Но рухнул и «Буслай». Подброшенный вверх кратковременным импульсом маршевого двигателя, крейсер описал в воздухе дугу и упал в километре от «Чингисхана». В высшей точке траектории я успел включить тормозные и маневренные двигатели и сориентировал корабль кормой вперёд. Но в этот момент «Буслай» попал под отраженное от покрытия космодрома своё же гиперонное излучение. Генераторы крейсера постигла такая же участь, что и генераторы «Чингисхана». Тормозные двигатели заглохли, и «Буслай» шмякнулся на бетон со стометровой высоты.
Гидравлические опоры жалобно крякнули, вобрались в себя почти до предела, но выдержали. Крейсер не пострадал. Не пострадал и никто из команды. Все были надёжно закреплены на своих местах. Я же закрепился не столь прочно, мне надо было управлять кораблём. Меня вырвало из кресла и швырнуло на переборку центрального поста с десятиметровой высоты.
Очнулся я в медицинском центре базы. Не знаю, почему меня не эвакуировали в Монастырь, пока Пивень был без сознания. Скорее всего, решил я, Нэнси просто замешкалась. Я лежал под прозрачным колпаком в регенерирующей жидкости. На поверхности оставалось только лицо. К рукам, ногам, груди и вискам были присоединены многочисленные датчики. Из блоков, находящихся под колпаком, периодически, выдвигались шланги с иглами и делали мне инъекции.
В палату вошел главный хирург Флота, полковник Крачек. Он жизнерадостно улыбался. Его серые глаза сияли, сияла его лысина, освещенная ярким светом, сиял его ослепительно-белый комбинезон.
— А! Очнулся, герой! Ну, всё самое худшее позади. Жить будешь, летать будешь. Обещаю! Хочешь посмотреть то, что ты проспал?

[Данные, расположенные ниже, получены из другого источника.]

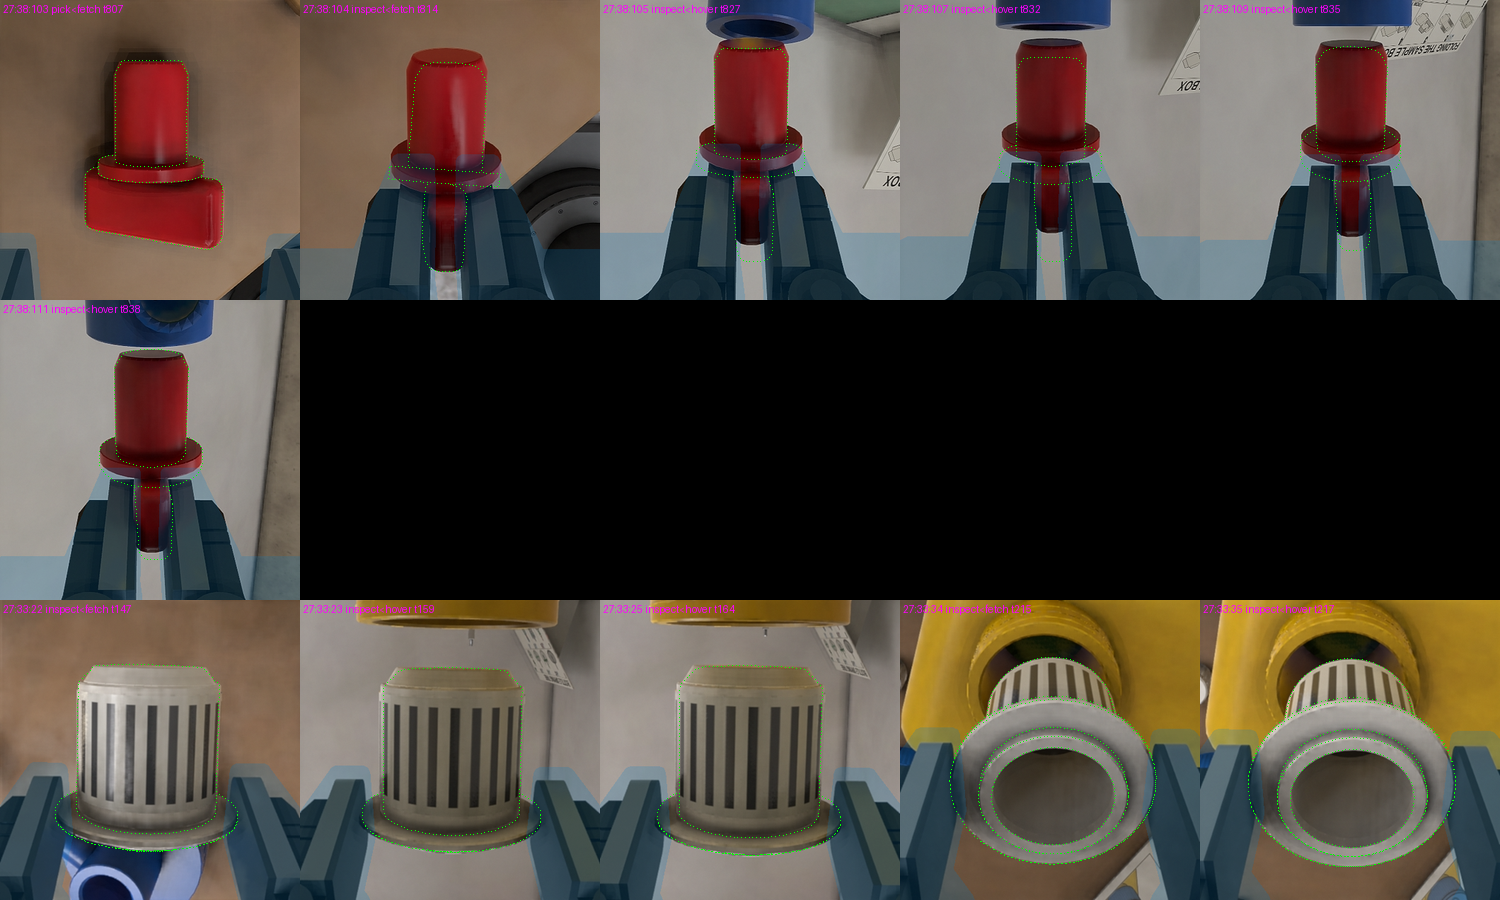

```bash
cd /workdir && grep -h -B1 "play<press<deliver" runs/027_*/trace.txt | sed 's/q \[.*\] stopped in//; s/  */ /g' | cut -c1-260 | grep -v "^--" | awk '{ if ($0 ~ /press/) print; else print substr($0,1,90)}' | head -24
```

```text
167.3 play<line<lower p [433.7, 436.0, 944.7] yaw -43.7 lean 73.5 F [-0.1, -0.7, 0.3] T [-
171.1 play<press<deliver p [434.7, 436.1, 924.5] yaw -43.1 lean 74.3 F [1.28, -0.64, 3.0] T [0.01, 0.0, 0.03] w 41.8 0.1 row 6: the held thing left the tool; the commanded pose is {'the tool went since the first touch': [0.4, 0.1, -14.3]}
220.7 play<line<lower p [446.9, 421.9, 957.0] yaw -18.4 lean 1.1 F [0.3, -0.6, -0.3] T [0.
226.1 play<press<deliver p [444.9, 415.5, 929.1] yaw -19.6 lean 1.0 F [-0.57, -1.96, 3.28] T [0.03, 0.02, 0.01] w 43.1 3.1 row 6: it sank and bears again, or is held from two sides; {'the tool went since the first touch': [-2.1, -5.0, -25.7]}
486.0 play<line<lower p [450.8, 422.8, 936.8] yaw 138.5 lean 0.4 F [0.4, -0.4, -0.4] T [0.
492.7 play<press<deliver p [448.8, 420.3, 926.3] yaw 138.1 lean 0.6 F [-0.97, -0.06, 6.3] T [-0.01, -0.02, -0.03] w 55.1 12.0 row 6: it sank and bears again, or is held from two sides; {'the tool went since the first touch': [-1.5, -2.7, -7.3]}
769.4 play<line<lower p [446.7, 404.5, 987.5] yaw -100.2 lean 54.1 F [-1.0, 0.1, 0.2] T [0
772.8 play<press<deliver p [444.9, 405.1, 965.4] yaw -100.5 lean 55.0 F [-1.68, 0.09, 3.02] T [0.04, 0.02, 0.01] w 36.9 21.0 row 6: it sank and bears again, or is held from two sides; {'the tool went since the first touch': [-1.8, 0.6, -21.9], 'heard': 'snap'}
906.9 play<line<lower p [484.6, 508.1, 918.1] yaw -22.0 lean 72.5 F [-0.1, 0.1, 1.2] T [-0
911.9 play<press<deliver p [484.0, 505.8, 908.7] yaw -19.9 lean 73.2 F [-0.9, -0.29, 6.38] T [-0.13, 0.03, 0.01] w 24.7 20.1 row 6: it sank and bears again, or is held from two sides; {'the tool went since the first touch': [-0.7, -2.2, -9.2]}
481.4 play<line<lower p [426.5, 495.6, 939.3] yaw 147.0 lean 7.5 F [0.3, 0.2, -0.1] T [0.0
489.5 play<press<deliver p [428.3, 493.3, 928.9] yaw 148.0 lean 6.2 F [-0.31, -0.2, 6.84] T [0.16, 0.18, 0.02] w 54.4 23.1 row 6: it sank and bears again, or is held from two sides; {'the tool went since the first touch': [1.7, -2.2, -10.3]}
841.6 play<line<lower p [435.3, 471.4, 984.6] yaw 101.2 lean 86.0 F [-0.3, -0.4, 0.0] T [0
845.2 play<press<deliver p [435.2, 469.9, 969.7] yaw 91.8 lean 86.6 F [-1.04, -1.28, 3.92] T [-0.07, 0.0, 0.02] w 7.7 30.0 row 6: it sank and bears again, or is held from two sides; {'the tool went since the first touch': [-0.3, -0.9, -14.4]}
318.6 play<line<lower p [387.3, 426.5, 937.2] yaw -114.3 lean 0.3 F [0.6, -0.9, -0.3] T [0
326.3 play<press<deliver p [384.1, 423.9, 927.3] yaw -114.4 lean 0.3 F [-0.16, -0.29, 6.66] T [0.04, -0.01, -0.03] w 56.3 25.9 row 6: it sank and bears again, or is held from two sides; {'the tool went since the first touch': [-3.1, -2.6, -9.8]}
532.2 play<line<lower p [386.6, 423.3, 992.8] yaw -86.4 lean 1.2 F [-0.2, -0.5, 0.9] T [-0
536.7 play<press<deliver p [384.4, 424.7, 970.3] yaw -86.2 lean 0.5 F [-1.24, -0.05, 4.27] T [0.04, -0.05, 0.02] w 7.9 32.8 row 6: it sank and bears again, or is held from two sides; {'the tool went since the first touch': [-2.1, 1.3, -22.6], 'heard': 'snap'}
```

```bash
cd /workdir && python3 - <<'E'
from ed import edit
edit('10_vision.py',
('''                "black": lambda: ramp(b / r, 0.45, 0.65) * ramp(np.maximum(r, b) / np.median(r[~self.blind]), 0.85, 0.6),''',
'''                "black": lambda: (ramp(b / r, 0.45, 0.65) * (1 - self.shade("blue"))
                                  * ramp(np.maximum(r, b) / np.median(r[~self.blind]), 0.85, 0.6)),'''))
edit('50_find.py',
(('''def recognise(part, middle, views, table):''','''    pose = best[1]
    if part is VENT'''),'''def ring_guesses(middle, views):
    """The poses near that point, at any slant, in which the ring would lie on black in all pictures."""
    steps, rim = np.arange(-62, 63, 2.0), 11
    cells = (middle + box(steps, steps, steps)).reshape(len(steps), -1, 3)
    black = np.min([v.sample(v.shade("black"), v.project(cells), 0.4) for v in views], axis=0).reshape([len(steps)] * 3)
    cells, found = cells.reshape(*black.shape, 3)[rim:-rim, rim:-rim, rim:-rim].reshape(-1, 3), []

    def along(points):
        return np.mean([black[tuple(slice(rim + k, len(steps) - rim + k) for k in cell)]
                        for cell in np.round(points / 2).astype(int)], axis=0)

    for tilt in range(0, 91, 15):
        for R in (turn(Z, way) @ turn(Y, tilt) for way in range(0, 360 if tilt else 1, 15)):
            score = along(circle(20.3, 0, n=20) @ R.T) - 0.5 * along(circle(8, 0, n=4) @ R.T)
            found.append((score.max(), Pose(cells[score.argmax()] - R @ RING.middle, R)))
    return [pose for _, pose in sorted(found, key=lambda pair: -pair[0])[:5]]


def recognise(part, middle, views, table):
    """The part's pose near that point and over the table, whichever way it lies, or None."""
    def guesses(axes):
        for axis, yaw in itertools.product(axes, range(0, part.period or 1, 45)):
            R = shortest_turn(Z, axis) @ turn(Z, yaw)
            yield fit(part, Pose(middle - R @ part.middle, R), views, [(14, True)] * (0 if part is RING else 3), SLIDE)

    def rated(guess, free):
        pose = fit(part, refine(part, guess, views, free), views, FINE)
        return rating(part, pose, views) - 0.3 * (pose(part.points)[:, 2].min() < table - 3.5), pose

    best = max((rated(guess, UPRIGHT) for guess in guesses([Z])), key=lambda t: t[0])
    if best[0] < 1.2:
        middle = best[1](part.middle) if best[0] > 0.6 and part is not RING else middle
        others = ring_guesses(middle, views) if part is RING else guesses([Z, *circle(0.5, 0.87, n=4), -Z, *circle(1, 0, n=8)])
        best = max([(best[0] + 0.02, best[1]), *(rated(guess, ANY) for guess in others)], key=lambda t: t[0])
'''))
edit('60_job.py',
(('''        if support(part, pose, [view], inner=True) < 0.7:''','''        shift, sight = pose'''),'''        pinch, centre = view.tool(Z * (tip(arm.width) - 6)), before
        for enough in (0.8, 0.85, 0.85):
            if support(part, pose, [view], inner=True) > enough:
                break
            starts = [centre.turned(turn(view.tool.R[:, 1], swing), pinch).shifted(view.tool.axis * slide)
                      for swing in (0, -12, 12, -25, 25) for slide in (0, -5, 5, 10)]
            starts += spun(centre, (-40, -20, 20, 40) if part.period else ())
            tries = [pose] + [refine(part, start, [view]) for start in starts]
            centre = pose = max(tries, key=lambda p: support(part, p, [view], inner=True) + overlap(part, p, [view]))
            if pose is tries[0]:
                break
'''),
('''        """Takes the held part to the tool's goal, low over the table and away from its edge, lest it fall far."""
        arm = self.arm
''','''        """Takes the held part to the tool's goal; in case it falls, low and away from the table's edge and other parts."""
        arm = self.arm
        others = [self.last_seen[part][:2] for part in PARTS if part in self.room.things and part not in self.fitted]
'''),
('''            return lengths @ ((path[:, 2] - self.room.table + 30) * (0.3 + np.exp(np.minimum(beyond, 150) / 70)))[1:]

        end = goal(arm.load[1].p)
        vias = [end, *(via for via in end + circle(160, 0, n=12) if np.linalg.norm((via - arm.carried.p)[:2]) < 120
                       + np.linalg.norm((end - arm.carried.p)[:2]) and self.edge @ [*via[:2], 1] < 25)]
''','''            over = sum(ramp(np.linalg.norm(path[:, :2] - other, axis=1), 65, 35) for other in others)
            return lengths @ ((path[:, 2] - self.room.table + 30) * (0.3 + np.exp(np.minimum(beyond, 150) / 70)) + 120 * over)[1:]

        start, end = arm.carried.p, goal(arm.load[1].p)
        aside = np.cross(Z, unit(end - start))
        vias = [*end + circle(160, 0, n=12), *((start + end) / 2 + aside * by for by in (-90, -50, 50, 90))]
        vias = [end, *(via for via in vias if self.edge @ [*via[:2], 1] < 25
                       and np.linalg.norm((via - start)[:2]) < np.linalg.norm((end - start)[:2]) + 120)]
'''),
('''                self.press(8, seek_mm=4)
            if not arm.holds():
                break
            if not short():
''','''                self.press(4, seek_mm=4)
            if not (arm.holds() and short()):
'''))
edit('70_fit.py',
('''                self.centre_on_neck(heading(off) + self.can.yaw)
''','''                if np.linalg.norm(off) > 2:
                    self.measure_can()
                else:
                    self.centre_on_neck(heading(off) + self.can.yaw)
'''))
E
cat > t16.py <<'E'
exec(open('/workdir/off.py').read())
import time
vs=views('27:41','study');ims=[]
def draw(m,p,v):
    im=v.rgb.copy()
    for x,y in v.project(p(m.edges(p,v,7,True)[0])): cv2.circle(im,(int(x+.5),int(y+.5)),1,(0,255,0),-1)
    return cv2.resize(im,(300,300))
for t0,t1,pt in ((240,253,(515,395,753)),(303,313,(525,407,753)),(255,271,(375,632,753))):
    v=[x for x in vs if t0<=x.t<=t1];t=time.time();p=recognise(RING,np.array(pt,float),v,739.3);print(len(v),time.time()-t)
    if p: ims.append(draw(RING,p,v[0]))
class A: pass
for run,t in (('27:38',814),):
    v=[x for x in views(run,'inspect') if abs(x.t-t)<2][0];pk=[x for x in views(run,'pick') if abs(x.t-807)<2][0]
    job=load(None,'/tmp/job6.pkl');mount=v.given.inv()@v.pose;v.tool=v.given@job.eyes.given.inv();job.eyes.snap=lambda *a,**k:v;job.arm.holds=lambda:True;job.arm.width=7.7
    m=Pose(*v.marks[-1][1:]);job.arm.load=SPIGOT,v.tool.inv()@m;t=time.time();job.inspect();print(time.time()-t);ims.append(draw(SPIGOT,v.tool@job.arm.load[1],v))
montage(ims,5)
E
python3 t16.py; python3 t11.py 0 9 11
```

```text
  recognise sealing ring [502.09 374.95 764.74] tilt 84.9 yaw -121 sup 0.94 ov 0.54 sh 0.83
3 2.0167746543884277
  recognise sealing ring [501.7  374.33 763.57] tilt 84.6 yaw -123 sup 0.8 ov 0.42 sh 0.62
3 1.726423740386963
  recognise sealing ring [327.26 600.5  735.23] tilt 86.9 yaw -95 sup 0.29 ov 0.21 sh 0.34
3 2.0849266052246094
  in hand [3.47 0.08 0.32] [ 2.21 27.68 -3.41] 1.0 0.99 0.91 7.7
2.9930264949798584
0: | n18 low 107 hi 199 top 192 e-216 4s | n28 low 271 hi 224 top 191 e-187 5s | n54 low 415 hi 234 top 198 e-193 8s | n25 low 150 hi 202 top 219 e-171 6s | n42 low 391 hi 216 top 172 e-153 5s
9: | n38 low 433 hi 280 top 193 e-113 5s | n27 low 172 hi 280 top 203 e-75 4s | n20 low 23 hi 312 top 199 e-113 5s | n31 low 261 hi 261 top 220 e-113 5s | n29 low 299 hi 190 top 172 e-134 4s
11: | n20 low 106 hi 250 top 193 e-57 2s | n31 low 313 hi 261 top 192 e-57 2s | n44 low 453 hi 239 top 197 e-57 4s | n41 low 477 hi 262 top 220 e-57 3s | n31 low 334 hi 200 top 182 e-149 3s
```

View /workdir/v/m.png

Он включил экран на потолке над моей головой. Я увидел, как служба охраны базы аварийно вскрыла главный люк «Чингисхана». Я увидел, что первыми в корабль ворвались имперские гвардейцы. Первое, что им попалось, были трупы двадцати их товарищей. После этого гвардейцы озверели и начали крушить всё и всех, без разбора. Но они совершенно не ориентировались в запутанных переходах гигантского корабля, быстро там заблудились и растеряли друг друга. Служба охраны обезвреживала разбушевавшихся гвардейцев поодиночке. Я увидел, как схватили Балиньша и старших офицеров корабля и увели их под усиленным конвоем. Команду «Чингисхана» и младших офицеров разоружили, выгнали из корабля и отправили в гарнизонную тюрьму. Я увидел, как открылась дверь командирской каюты, и из неё вышли невозмутимые Богдан XXVII и Маргарита. Крачек выключил экран и, по-прежнему улыбаясь, сказал:
— А теперь принимай гостей! — он многозначительно показал пальцем на потолок и вышел из палаты.
Почти сразу в палату вошли император Богдан XXVII и Маргарита. На этот раз их не сопровождали вездесущие безликие гвардейцы. Я усмехнулся. Вряд ли они были уместны в палате госпиталя, где под колпаком лежит беспомощный человек. Высокие гости вплотную приблизились к моему прозрачному «саркофагу» и остановились. С минуту они молча смотрели на меня. Император — торжественно, а императрица — заинтересованно. Она жадно изучала обнаженное тело барона Пивня. Её ноздри возбуждённо трепетали, глаза пылали разгорающейся страстью. Если бы не моё состояние, то она сегодня же «отпустила мне грехи». Я нарушил затянувшееся молчание:
— Прошу простить меня, ваше императорское величество, что я не могу приветствовать вас в соответствии с Уставом и придворным этикетом.
Император улыбнулся. Я впервые увидел его улыбку. Она производила весьма неприятное впечатление. Словно кошка облизывается после того, как съела мышку.
— Сегодня не вы должны отдавать мне честь, генерал, а я должен стоять перед вами во фронт.